If the variables cover the rows then we know that the problem is feasible (We are not using cuts). If the rows were E rows then this might not be the case and we would have to do more work. When we have solved then we see if there are any negative reduced costs and if there are then we have to go to the full problem and use primal to clean up.

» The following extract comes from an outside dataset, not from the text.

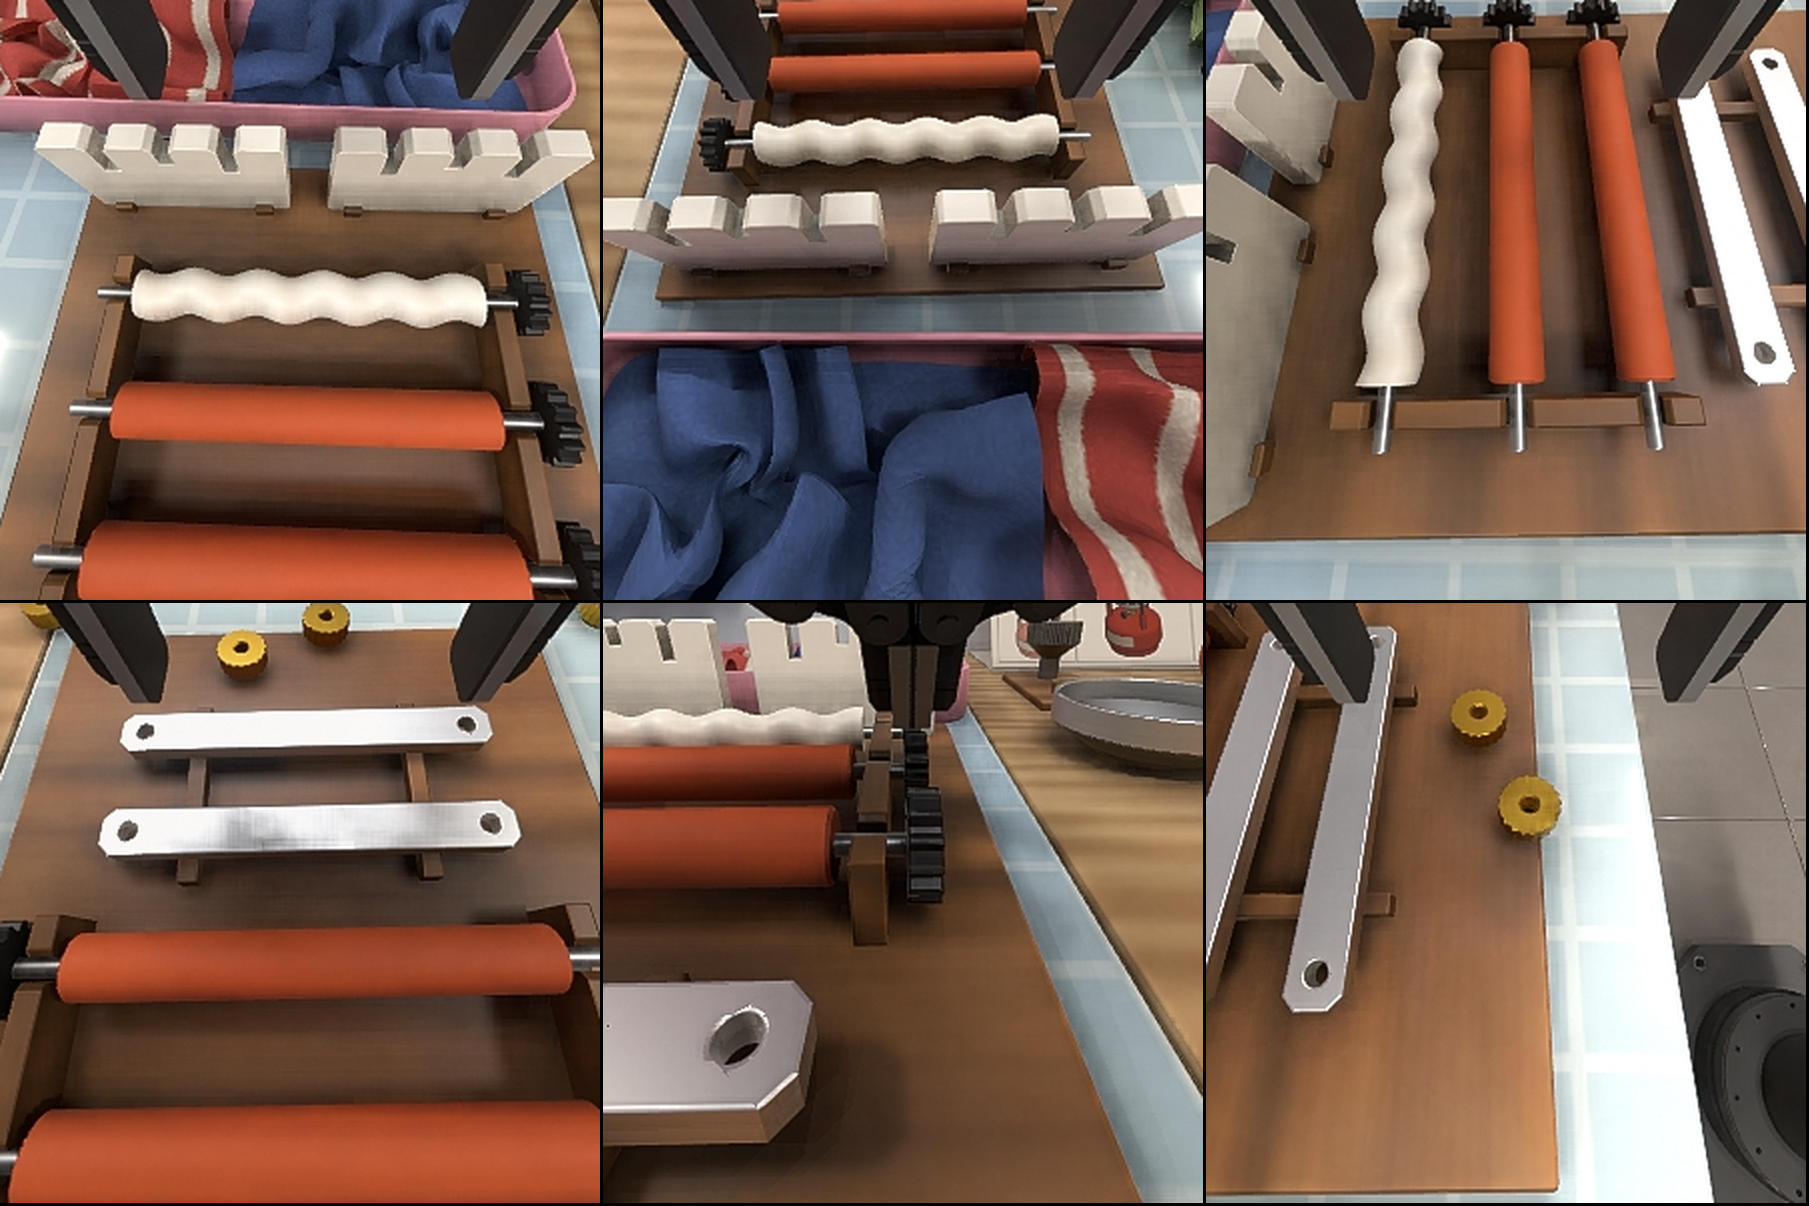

Example 3.13. Check optimal solution

    
    temp->setDualObjectiveLimit(1.0e50); // Switch off dual cutoff as problem is restricted
    temp->dual(); // solve
    double * solution = modelPtr_->primalColumnSolution(); // put back solution
    const double * solution2 = temp->primalColumnSolution();
    memset(solution,0,numberColumns*sizeof(double));
    for (i=0;i<nNewCol;i++) {
      int iColumn = whichColumn[i];
      solution[iColumn]=solution2[i];
      modelPtr_->setStatus(iColumn,temp->getStatus(i));
    }
    double * rowSolution = modelPtr_->primalRowSolution();
    const double * rowSolution2 = temp->primalRowSolution();
    double * dual = modelPtr_->dualRowSolution();
    const double * dual2 = temp->dualRowSolution();
    memset(dual,0,numberRows*sizeof(double));
    for (i=0;i<nNewRow;i++) {
      int iRow=whichRow[i];
      modelPtr_->setRowStatus(iRow,temp->getRowStatus(i));
      rowSolution[iRow]=rowSolution2[i];
      dual[iRow]=dual2[i];
    }
    // See if optimal
    double * dj = modelPtr_->dualColumnSolution();
    // get reduced cost for large problem
    // this assumes minimization
    memcpy(dj,modelPtr_->objective(),numberColumns*sizeof(double));
    modelPtr_->transposeTimes(-1.0,dual,dj);
    modelPtr_->setObjectiveValue(temp->objectiveValue());
    modelPtr_->setProblemStatus(0);
    int nBad=0;
      
    for (i=0;i<numberColumns;i++) {
      if (modelPtr_->getStatus(i)==ClpSimplex::atLowerBound
          &&upper[i]>lower[i]&&dj[i]<-1.0e-5)
        nBad++;
    }
    // If necessary claen up with primal (and save some statistics)
    if (nBad) {
      timesBad_++;
      modelPtr_->primal(1);
      iterationsBad_ += modelPtr_->numberIterations();
    }
     
  

We then update node_ array as for the first few solves. To give some idea of the effect of this tactic fast0507 has 63,009 variables and the small problem never has more than 4,000 variables. In just over ten percent of solves did we have to resolve and then the average number of iterations on full problem was less than 20. To give another example - again only for illustrative purposes it is possible to do quadratic mip. In this case we make resolve the same as initialSolve. The full code is in ClpQuadInterface.hpp and ClpQuadInterface.cpp (this code can be found in the CBC Samples directory, see Chapter 5, More Samples ).